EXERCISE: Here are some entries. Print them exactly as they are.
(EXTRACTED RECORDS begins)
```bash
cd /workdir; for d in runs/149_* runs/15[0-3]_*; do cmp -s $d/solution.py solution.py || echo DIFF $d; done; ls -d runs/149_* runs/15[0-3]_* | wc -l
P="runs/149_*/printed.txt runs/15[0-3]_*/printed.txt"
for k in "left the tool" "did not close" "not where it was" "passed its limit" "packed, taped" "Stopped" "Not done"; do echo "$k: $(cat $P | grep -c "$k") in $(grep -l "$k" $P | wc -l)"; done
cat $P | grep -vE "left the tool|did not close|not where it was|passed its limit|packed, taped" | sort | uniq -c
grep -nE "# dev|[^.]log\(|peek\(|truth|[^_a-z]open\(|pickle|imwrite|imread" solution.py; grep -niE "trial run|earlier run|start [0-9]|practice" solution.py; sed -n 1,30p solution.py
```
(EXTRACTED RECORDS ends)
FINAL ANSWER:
```bash
cd /workdir; for d in runs/149_* runs/15[0-3]_*; do cmp -s $d/solution.py solution.py || echo DIFF $d; done; ls -d runs/149_* runs/15[0-3]_* | wc -l
P="runs/149_*/printed.txt runs/15[0-3]_*/printed.txt"
for k in "left the tool" "did not close" "not where it was" "passed its limit" "packed, taped" "Stopped" "Not done"; do echo "$k: $(cat $P | grep -c "$k") in $(grep -l "$k" $P | wc -l)"; done
cat $P | grep -vE "left the tool|did not close|not where it was|passed its limit|packed, taped" | sort | uniq -c
grep -nE "# dev|[^.]log\(|peek\(|truth|[^_a-z]open\(|pickle|imwrite|imread" solution.py; grep -niE "trial run|earlier run|start [0-9]|practice" solution.py; sed -n 1,30p solution.py
```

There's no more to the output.